Other (user-defined) capabilities may be added without loss of performance or features. For instance, a string could be labelled [`Read | `UTF8] to state that it contains UTF-8 encoded data and may be used only for reading. Conversely, a string labelled with [] (i.e. nothing) can neither be read nor written. It can only be compared for textual equality using OCaml's built-in compare or for physical equality using OCaml's built-in ==.

val length : 'a t -> int

val is_empty : 'a t -> bool

val get : [> `Read ] t -> int -> char

val set : [> `Write ] t -> int -> char -> unit

val create : int -> 'a t

Constructors

val of_string : Stdlib.Bytes.t -> 'a t

Adopt a regular byte sequence.

One could give a perfectly safe semantics to an of_string : string -> _ t function, but this requires making a copy of the string. Previous versions of this interface advertised the absence of performance overhead, so it's better to warn the user and let them decide (through the use of either Bytes.of_string or Bytes.unsafe_of_string) whether they can safely avoid a copy or need to insert one.

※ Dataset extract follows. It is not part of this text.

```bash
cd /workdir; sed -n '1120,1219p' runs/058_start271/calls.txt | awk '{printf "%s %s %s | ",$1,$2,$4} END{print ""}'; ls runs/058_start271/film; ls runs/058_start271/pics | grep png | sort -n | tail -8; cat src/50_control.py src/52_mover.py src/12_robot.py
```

val of_bytes : Stdlib.Bytes.t -> 'a t

Adopt a regular byte sequence.

Note that adopting a byte sequence, even at the restrictive `Read type, does not make a copy. Having a `Read string prevents you (and anyone you pass it to) from writing it, but your parent may have knowledge of the string at a more permissive type and perform writes on it.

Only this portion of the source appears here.